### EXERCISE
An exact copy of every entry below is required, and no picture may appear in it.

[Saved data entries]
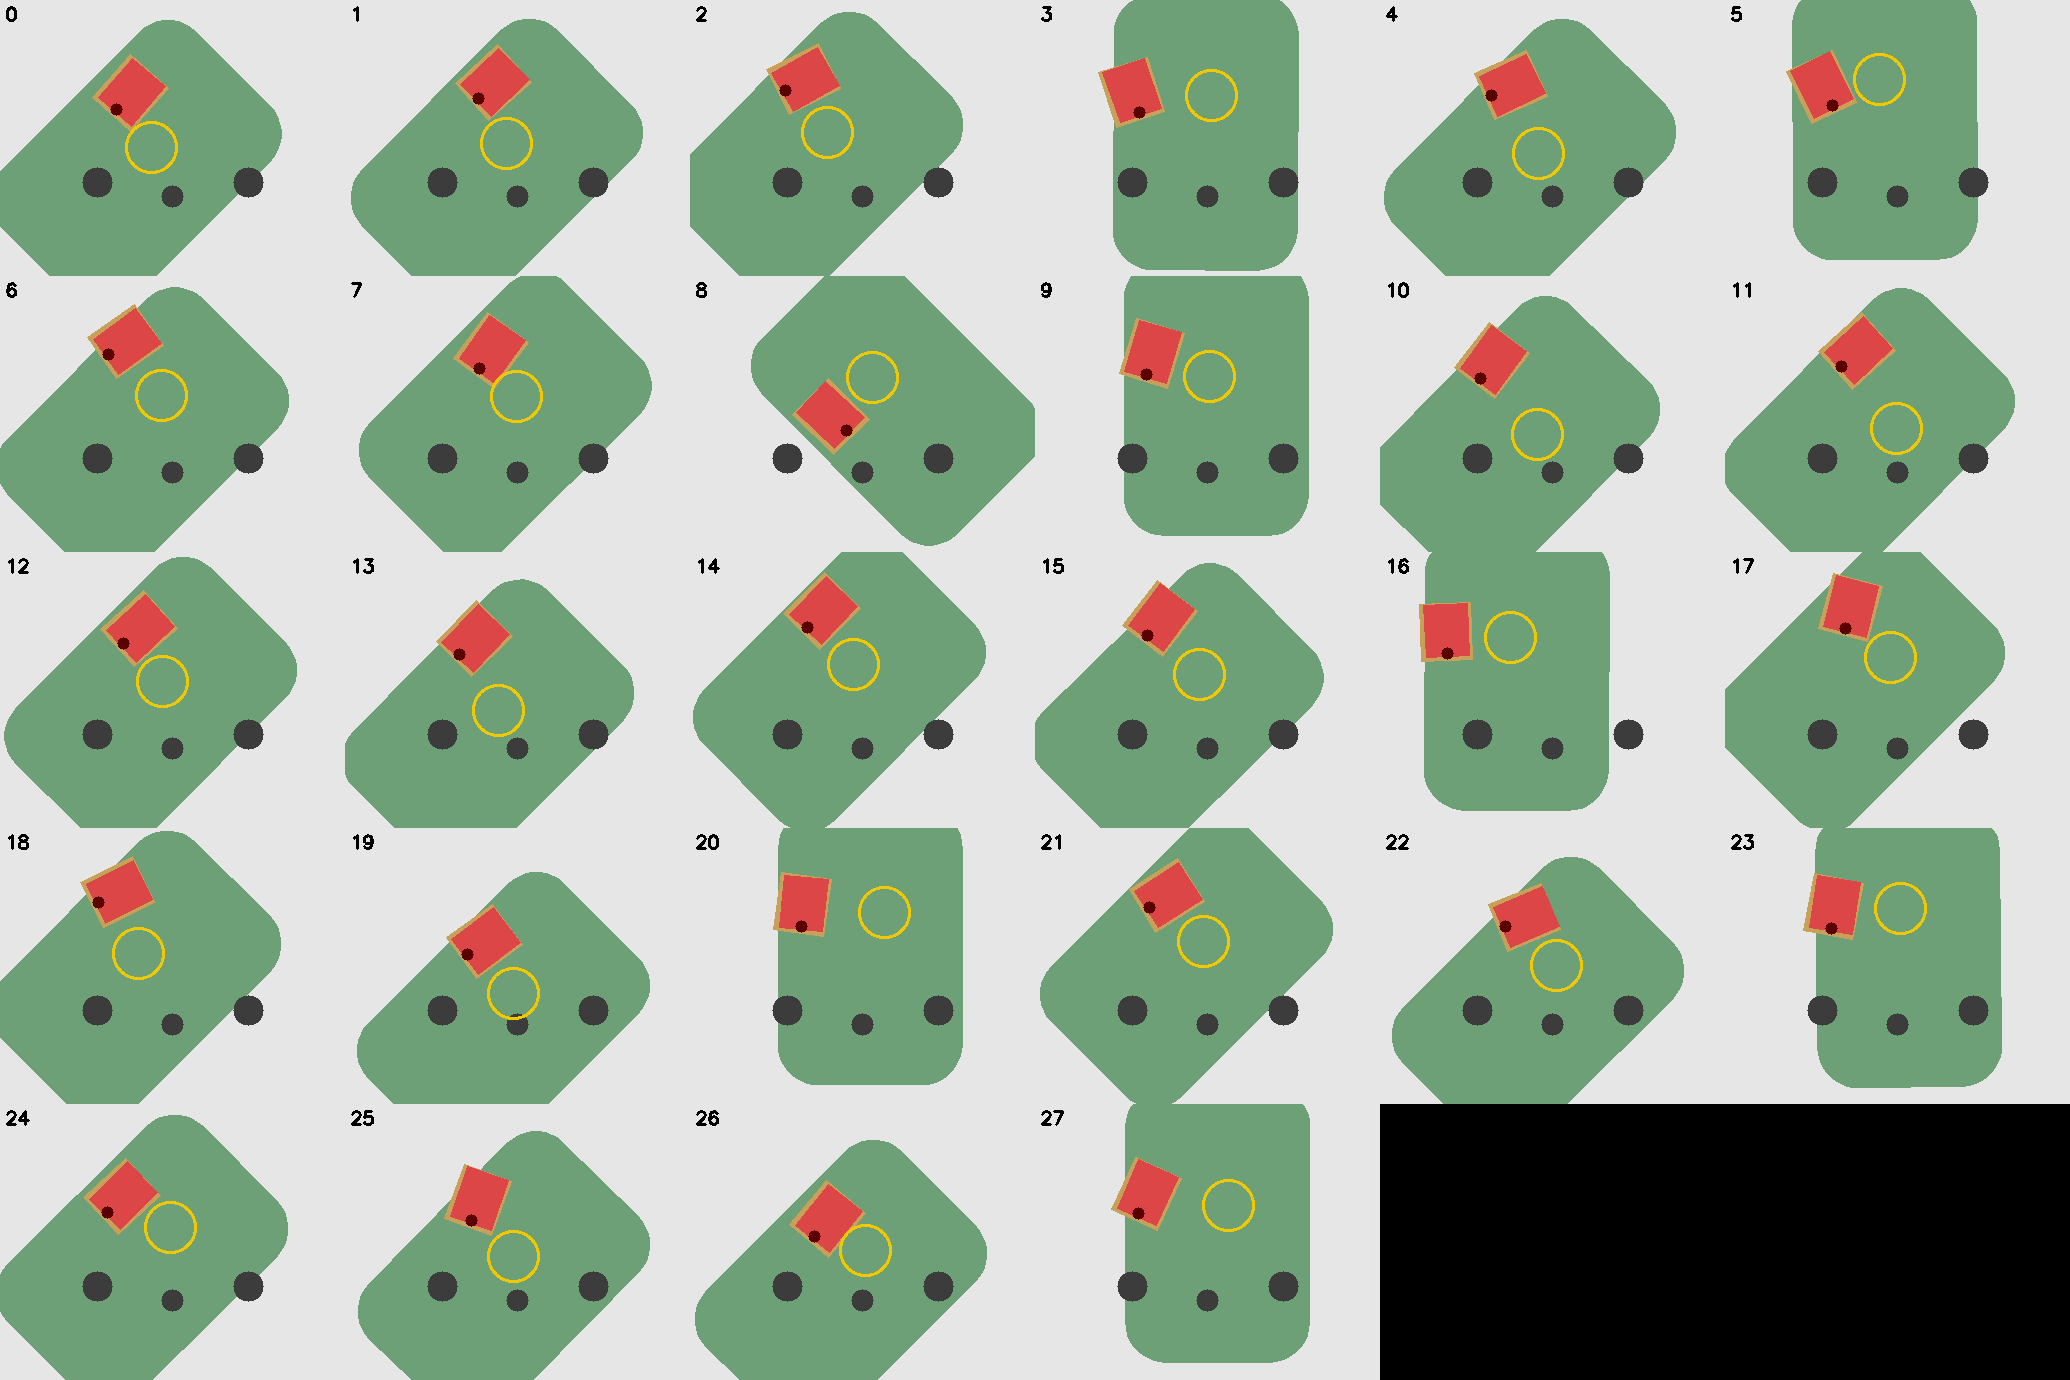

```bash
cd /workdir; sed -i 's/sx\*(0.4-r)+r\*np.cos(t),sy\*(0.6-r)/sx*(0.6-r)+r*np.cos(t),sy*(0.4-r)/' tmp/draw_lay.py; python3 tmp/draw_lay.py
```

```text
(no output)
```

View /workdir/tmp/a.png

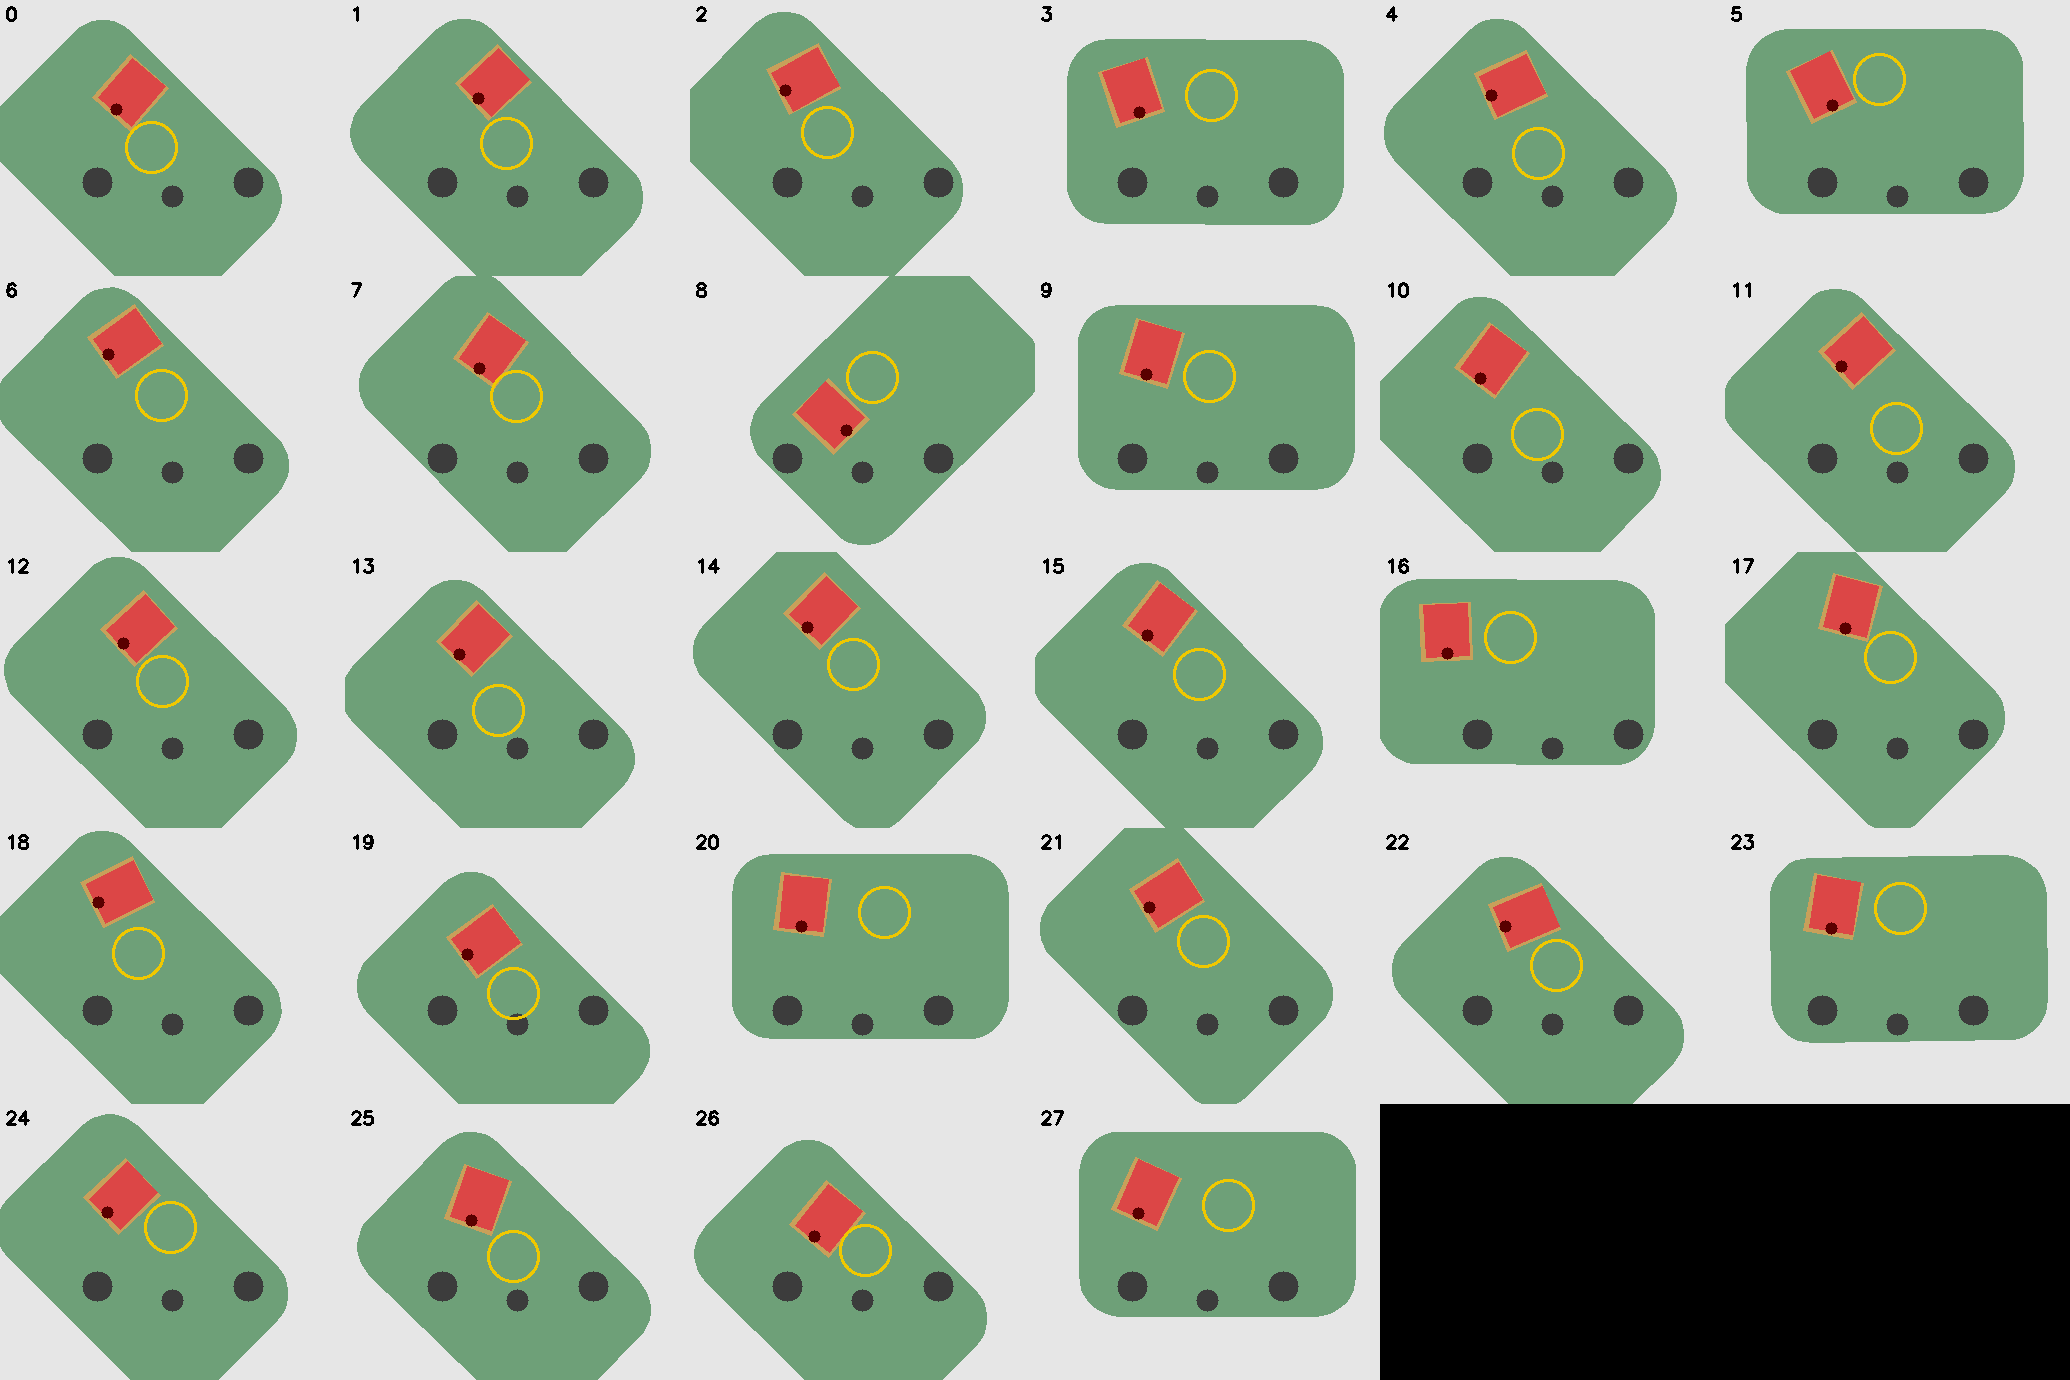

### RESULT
```bash
cd /workdir; sed -i 's/sx\*(0.4-r)+r\*np.cos(t),sy\*(0.6-r)/sx*(0.6-r)+r*np.cos(t),sy*(0.4-r)/' tmp/draw_lay.py; python3 tmp/draw_lay.py
```

```text
(no output)
```

View /workdir/tmp/a.png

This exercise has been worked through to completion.